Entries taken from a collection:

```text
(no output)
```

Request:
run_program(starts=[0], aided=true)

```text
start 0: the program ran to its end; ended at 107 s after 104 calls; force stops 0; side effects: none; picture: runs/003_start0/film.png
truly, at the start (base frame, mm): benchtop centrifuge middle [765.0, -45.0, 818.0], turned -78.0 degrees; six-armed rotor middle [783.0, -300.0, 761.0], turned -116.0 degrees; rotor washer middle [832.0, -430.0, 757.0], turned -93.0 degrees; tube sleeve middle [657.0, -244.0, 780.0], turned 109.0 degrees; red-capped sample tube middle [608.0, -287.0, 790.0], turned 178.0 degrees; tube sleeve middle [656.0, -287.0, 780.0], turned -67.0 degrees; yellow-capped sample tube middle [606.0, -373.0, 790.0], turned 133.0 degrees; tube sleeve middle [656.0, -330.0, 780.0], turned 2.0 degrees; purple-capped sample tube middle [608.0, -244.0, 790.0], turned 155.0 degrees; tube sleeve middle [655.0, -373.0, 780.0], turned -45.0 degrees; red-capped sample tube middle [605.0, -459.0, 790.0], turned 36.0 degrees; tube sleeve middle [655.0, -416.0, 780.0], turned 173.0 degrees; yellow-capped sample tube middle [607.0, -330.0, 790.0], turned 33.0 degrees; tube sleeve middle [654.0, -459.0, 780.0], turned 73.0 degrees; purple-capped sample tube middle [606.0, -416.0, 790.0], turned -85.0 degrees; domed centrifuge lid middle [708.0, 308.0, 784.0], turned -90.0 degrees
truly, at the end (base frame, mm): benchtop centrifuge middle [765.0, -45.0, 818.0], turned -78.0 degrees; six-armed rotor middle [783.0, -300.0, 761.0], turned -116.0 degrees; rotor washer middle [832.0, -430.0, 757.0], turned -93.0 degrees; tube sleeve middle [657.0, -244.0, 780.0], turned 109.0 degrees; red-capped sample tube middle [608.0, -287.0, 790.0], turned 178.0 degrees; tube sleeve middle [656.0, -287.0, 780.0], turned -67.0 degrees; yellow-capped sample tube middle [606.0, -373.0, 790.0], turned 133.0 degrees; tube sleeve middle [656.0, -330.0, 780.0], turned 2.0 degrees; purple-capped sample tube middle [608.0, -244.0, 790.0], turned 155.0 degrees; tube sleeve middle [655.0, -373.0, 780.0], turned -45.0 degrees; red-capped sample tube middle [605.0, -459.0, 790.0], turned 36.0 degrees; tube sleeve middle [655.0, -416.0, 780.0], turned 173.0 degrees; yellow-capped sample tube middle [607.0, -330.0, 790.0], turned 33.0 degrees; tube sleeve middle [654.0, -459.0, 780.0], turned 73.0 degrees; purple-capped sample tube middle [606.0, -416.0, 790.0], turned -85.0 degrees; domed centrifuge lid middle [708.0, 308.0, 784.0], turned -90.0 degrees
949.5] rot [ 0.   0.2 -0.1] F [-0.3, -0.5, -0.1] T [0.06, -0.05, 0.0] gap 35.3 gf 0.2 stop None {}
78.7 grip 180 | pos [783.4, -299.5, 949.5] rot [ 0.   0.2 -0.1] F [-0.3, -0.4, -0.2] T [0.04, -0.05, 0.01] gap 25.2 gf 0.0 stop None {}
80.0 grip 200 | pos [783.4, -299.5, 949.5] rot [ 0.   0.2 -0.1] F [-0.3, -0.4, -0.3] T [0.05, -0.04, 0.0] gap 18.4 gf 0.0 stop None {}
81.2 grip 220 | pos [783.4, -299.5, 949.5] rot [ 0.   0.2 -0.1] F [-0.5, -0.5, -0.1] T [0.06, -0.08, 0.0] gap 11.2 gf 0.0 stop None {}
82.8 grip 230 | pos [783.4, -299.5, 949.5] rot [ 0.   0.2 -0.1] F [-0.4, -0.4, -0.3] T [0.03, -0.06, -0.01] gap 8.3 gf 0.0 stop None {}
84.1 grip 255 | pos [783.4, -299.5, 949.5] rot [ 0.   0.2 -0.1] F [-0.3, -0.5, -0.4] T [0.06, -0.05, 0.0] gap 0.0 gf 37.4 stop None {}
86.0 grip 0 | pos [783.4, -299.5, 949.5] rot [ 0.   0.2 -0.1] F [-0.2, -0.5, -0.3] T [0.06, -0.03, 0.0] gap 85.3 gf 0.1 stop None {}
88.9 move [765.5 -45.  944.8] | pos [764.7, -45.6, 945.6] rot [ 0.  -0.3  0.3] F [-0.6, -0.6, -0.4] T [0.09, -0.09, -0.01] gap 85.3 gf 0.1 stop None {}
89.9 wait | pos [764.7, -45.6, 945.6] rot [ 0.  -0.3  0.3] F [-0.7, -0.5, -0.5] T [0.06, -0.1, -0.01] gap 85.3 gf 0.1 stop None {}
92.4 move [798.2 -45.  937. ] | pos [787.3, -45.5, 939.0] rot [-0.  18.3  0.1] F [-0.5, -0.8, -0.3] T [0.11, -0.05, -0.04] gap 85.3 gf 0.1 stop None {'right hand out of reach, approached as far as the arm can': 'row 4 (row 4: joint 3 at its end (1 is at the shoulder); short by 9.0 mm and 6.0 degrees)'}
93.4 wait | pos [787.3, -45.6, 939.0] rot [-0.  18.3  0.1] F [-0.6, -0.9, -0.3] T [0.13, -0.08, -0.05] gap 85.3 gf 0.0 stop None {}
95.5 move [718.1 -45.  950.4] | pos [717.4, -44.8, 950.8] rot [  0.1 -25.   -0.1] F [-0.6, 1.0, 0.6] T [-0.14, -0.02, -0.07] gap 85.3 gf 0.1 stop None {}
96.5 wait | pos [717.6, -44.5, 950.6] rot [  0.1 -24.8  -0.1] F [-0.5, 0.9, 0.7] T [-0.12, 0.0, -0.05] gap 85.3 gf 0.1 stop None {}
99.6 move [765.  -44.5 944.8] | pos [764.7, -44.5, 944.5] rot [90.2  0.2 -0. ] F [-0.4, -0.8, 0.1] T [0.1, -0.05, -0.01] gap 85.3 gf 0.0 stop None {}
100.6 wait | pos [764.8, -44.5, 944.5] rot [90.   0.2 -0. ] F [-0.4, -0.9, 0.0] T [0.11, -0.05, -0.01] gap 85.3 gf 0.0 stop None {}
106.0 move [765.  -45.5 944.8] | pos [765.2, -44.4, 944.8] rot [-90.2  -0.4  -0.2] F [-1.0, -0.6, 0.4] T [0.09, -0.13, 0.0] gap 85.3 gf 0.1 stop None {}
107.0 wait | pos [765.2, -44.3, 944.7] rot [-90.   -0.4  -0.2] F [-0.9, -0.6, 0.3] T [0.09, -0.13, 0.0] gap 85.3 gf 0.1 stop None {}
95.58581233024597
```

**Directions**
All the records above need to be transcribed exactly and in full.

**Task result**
```text
(no output)
```

Request:
run_program(starts=[0], aided=true)

```text
start 0: the program ran to its end; ended at 107 s after 104 calls; force stops 0; side effects: none; picture: runs/003_start0/film.png
truly, at the start (base frame, mm): benchtop centrifuge middle [765.0, -45.0, 818.0], turned -78.0 degrees; six-armed rotor middle [783.0, -300.0, 761.0], turned -116.0 degrees; rotor washer middle [832.0, -430.0, 757.0], turned -93.0 degrees; tube sleeve middle [657.0, -244.0, 780.0], turned 109.0 degrees; red-capped sample tube middle [608.0, -287.0, 790.0], turned 178.0 degrees; tube sleeve middle [656.0, -287.0, 780.0], turned -67.0 degrees; yellow-capped sample tube middle [606.0, -373.0, 790.0], turned 133.0 degrees; tube sleeve middle [656.0, -330.0, 780.0], turned 2.0 degrees; purple-capped sample tube middle [608.0, -244.0, 790.0], turned 155.0 degrees; tube sleeve middle [655.0, -373.0, 780.0], turned -45.0 degrees; red-capped sample tube middle [605.0, -459.0, 790.0], turned 36.0 degrees; tube sleeve middle [655.0, -416.0, 780.0], turned 173.0 degrees; yellow-capped sample tube middle [607.0, -330.0, 790.0], turned 33.0 degrees; tube sleeve middle [654.0, -459.0, 780.0], turned 73.0 degrees; purple-capped sample tube middle [606.0, -416.0, 790.0], turned -85.0 degrees; domed centrifuge lid middle [708.0, 308.0, 784.0], turned -90.0 degrees
truly, at the end (base frame, mm): benchtop centrifuge middle [765.0, -45.0, 818.0], turned -78.0 degrees; six-armed rotor middle [783.0, -300.0, 761.0], turned -116.0 degrees; rotor washer middle [832.0, -430.0, 757.0], turned -93.0 degrees; tube sleeve middle [657.0, -244.0, 780.0], turned 109.0 degrees; red-capped sample tube middle [608.0, -287.0, 790.0], turned 178.0 degrees; tube sleeve middle [656.0, -287.0, 780.0], turned -67.0 degrees; yellow-capped sample tube middle [606.0, -373.0, 790.0], turned 133.0 degrees; tube sleeve middle [656.0, -330.0, 780.0], turned 2.0 degrees; purple-capped sample tube middle [608.0, -244.0, 790.0], turned 155.0 degrees; tube sleeve middle [655.0, -373.0, 780.0], turned -45.0 degrees; red-capped sample tube middle [605.0, -459.0, 790.0], turned 36.0 degrees; tube sleeve middle [655.0, -416.0, 780.0], turned 173.0 degrees; yellow-capped sample tube middle [607.0, -330.0, 790.0], turned 33.0 degrees; tube sleeve middle [654.0, -459.0, 780.0], turned 73.0 degrees; purple-capped sample tube middle [606.0, -416.0, 790.0], turned -85.0 degrees; domed centrifuge lid middle [708.0, 308.0, 784.0], turned -90.0 degrees
949.5] rot [ 0.   0.2 -0.1] F [-0.3, -0.5, -0.1] T [0.06, -0.05, 0.0] gap 35.3 gf 0.2 stop None {}
78.7 grip 180 | pos [783.4, -299.5, 949.5] rot [ 0.   0.2 -0.1] F [-0.3, -0.4, -0.2] T [0.04, -0.05, 0.01] gap 25.2 gf 0.0 stop None {}
80.0 grip 200 | pos [783.4, -299.5, 949.5] rot [ 0.   0.2 -0.1] F [-0.3, -0.4, -0.3] T [0.05, -0.04, 0.0] gap 18.4 gf 0.0 stop None {}
81.2 grip 220 | pos [783.4, -299.5, 949.5] rot [ 0.   0.2 -0.1] F [-0.5, -0.5, -0.1] T [0.06, -0.08, 0.0] gap 11.2 gf 0.0 stop None {}
82.8 grip 230 | pos [783.4, -299.5, 949.5] rot [ 0.   0.2 -0.1] F [-0.4, -0.4, -0.3] T [0.03, -0.06, -0.01] gap 8.3 gf 0.0 stop None {}
84.1 grip 255 | pos [783.4, -299.5, 949.5] rot [ 0.   0.2 -0.1] F [-0.3, -0.5, -0.4] T [0.06, -0.05, 0.0] gap 0.0 gf 37.4 stop None {}
86.0 grip 0 | pos [783.4, -299.5, 949.5] rot [ 0.   0.2 -0.1] F [-0.2, -0.5, -0.3] T [0.06, -0.03, 0.0] gap 85.3 gf 0.1 stop None {}
88.9 move [765.5 -45.  944.8] | pos [764.7, -45.6, 945.6] rot [ 0.  -0.3  0.3] F [-0.6, -0.6, -0.4] T [0.09, -0.09, -0.01] gap 85.3 gf 0.1 stop None {}
89.9 wait | pos [764.7, -45.6, 945.6] rot [ 0.  -0.3  0.3] F [-0.7, -0.5, -0.5] T [0.06, -0.1, -0.01] gap 85.3 gf 0.1 stop None {}
92.4 move [798.2 -45.  937. ] | pos [787.3, -45.5, 939.0] rot [-0.  18.3  0.1] F [-0.5, -0.8, -0.3] T [0.11, -0.05, -0.04] gap 85.3 gf 0.1 stop None {'right hand out of reach, approached as far as the arm can': 'row 4 (row 4: joint 3 at its end (1 is at the shoulder); short by 9.0 mm and 6.0 degrees)'}
93.4 wait | pos [787.3, -45.6, 939.0] rot [-0.  18.3  0.1] F [-0.6, -0.9, -0.3] T [0.13, -0.08, -0.05] gap 85.3 gf 0.0 stop None {}
95.5 move [718.1 -45.  950.4] | pos [717.4, -44.8, 950.8] rot [  0.1 -25.   -0.1] F [-0.6, 1.0, 0.6] T [-0.14, -0.02, -0.07] gap 85.3 gf 0.1 stop None {}
96.5 wait | pos [717.6, -44.5, 950.6] rot [  0.1 -24.8  -0.1] F [-0.5, 0.9, 0.7] T [-0.12, 0.0, -0.05] gap 85.3 gf 0.1 stop None {}
99.6 move [765.  -44.5 944.8] | pos [764.7, -44.5, 944.5] rot [90.2  0.2 -0. ] F [-0.4, -0.8, 0.1] T [0.1, -0.05, -0.01] gap 85.3 gf 0.0 stop None {}
100.6 wait | pos [764.8, -44.5, 944.5] rot [90.   0.2 -0. ] F [-0.4, -0.9, 0.0] T [0.11, -0.05, -0.01] gap 85.3 gf 0.0 stop None {}
106.0 move [765.  -45.5 944.8] | pos [765.2, -44.4, 944.8] rot [-90.2  -0.4  -0.2] F [-1.0, -0.6, 0.4] T [0.09, -0.13, 0.0] gap 85.3 gf 0.1 stop None {}
107.0 wait | pos [765.2, -44.3, 944.7] rot [-90.   -0.4  -0.2] F [-0.9, -0.6, 0.3] T [0.09, -0.13, 0.0] gap 85.3 gf 0.1 stop None {}
95.58581233024597
```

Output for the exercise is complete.